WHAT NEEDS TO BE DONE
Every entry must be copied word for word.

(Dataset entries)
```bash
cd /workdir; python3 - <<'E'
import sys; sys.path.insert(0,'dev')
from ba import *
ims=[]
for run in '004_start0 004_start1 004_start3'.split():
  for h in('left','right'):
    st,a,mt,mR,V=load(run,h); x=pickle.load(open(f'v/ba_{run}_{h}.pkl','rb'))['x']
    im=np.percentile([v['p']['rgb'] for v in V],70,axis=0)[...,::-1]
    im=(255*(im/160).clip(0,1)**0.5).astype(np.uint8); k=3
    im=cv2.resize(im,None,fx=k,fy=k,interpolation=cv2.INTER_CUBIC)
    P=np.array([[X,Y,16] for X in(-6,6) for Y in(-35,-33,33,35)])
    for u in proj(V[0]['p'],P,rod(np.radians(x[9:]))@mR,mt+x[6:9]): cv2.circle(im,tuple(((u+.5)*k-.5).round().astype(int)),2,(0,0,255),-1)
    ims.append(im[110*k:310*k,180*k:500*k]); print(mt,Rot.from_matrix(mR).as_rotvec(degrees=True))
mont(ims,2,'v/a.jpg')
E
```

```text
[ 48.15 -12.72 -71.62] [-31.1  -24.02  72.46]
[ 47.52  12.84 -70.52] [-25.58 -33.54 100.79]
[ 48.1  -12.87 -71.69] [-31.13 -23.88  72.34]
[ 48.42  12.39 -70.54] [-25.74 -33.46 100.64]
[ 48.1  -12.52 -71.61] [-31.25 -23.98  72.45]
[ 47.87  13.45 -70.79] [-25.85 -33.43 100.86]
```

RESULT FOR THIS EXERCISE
```bash
cd /workdir; python3 - <<'E'
import sys; sys.path.insert(0,'dev')
from ba import *
ims=[]
for run in '004_start0 004_start1 004_start3'.split():
  for h in('left','right'):
    st,a,mt,mR,V=load(run,h); x=pickle.load(open(f'v/ba_{run}_{h}.pkl','rb'))['x']
    im=np.percentile([v['p']['rgb'] for v in V],70,axis=0)[...,::-1]
    im=(255*(im/160).clip(0,1)**0.5).astype(np.uint8); k=3
    im=cv2.resize(im,None,fx=k,fy=k,interpolation=cv2.INTER_CUBIC)
    P=np.array([[X,Y,16] for X in(-6,6) for Y in(-35,-33,33,35)])
    for u in proj(V[0]['p'],P,rod(np.radians(x[9:]))@mR,mt+x[6:9]): cv2.circle(im,tuple(((u+.5)*k-.5).round().astype(int)),2,(0,0,255),-1)
    ims.append(im[110*k:310*k,180*k:500*k]); print(mt,Rot.from_matrix(mR).as_rotvec(degrees=True))
mont(ims,2,'v/a.jpg')
E
```

```text
[ 48.15 -12.72 -71.62] [-31.1  -24.02  72.46]
[ 47.52  12.84 -70.52] [-25.58 -33.54 100.79]
[ 48.1  -12.87 -71.69] [-31.13 -23.88  72.34]
[ 48.42  12.39 -70.54] [-25.74 -33.46 100.64]
[ 48.1  -12.52 -71.61] [-31.25 -23.98  72.45]
[ 47.87  13.45 -70.79] [-25.85 -33.43 100.86]
```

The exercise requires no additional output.